Fortunately, more and more gay people are awakening to the fact that the left, academic and otherwise, does not have their back. When it comes to supposedly downtrodden groups, the left has a distinctive pecking order. Especially now that same-sex marriage is legal in the U.S., gays are no longer seen as being particularly oppressed – especially not gay white males, who thanks to their whiteness and maleness are increasingly viewed as members of the oppressor class, not the oppressed. Muslims, on the contrary, are at the very top of the victim-group heap – and, perversely, every time another act of murderous jihad is committed in the name of Allah, Muslims’ victim status seems to grow.

When a gay news website contacted Browning about MacDonald’s charges, she “declined to comment.” Why? Believe it or not, she offered the following excuse: “The number of threats I am receiving (due to threads the student has started on Reddit) makes this a subject I would not feel safe discussing even very generally.”

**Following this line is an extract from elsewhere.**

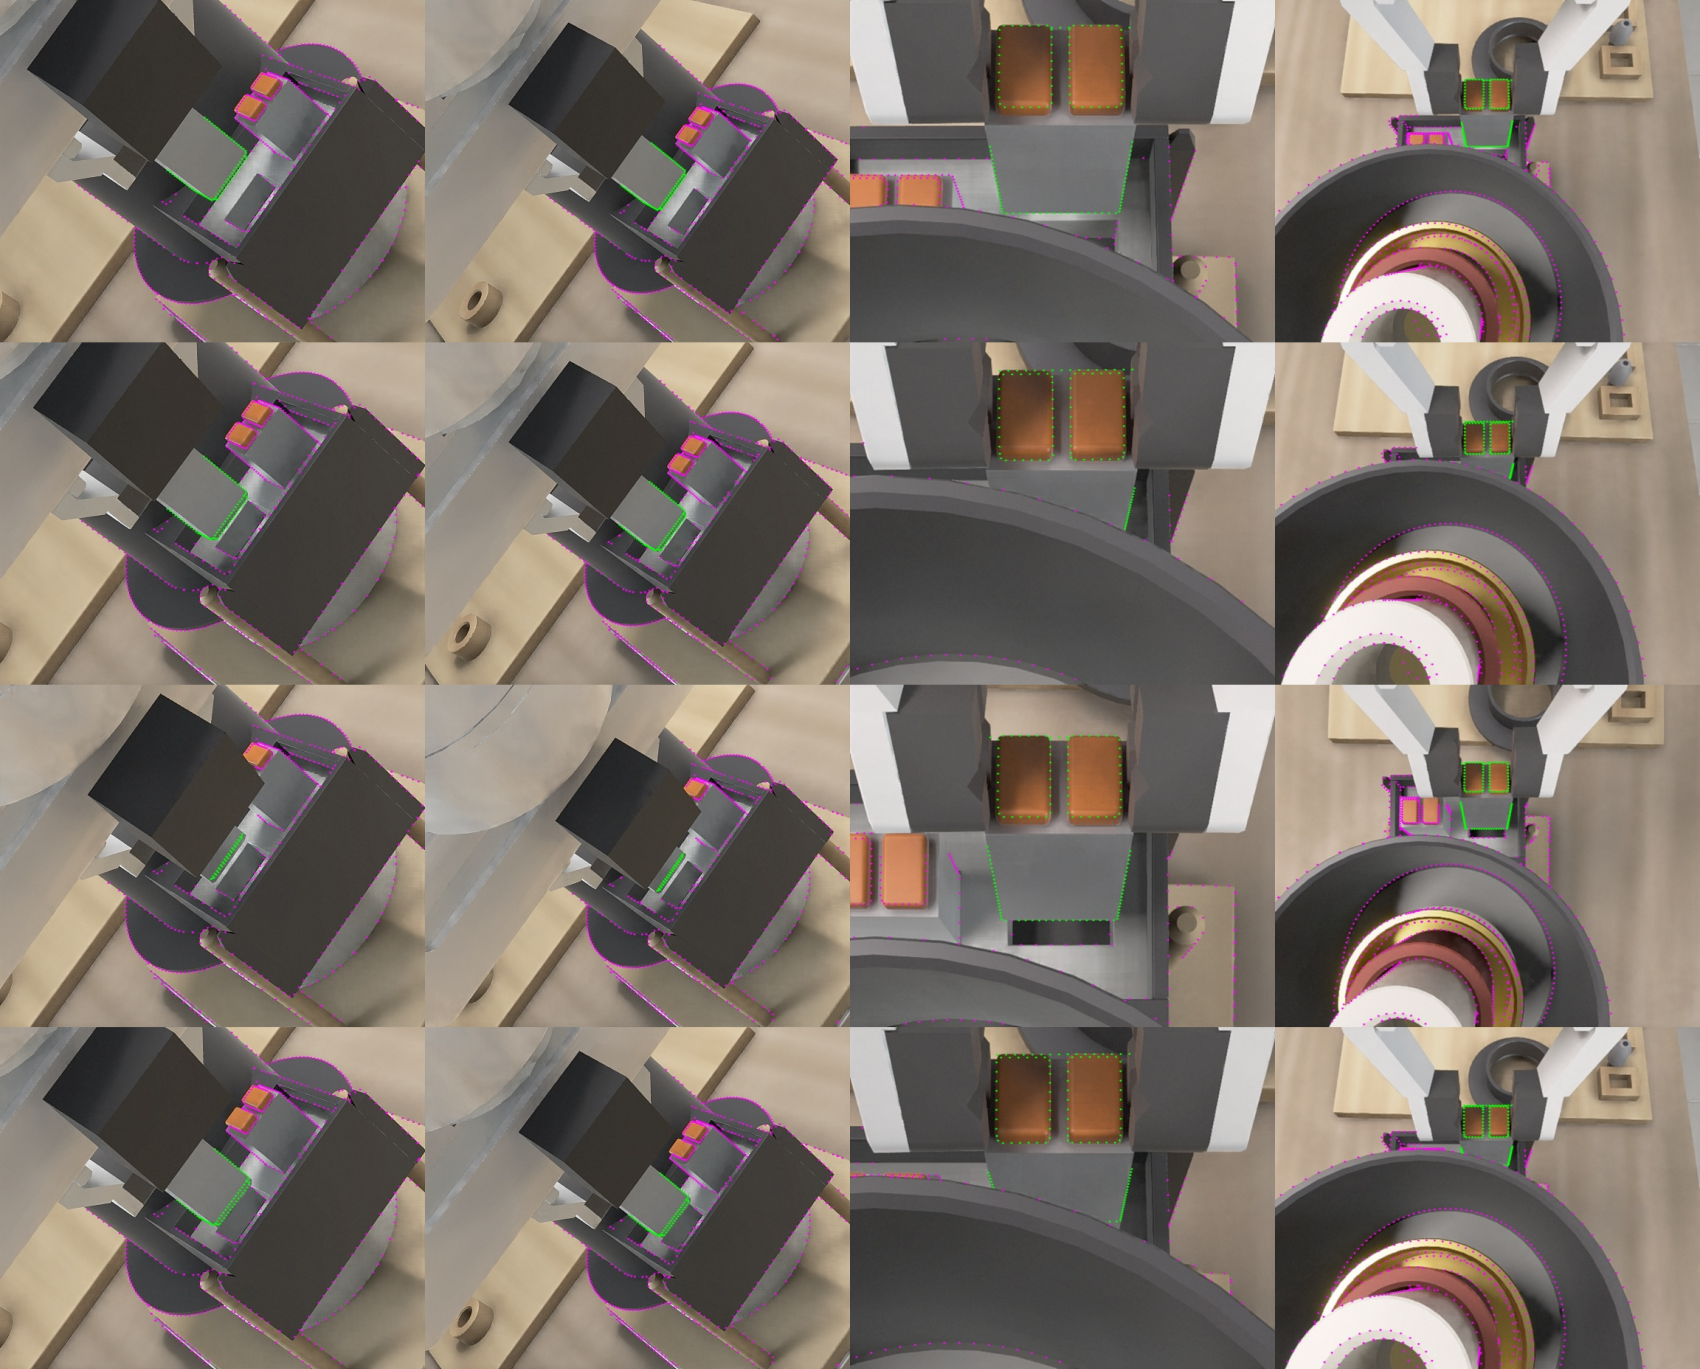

So the woman who enjoined MacDonald to retreat from intellectual reflection and honest expression into cowardly silence is now taking her own craven advice – staying mum. She’s refusing to even try to defend her own indefensible conduct. She’s demonstrating exactly how little real regard she has for the core principles of philosophy. And she’s hiding behind the thoroughly ridiculous implication that she would be in some physical danger if she spoke up. Good heavens, it’s as if she’s a gay man in Iran or something.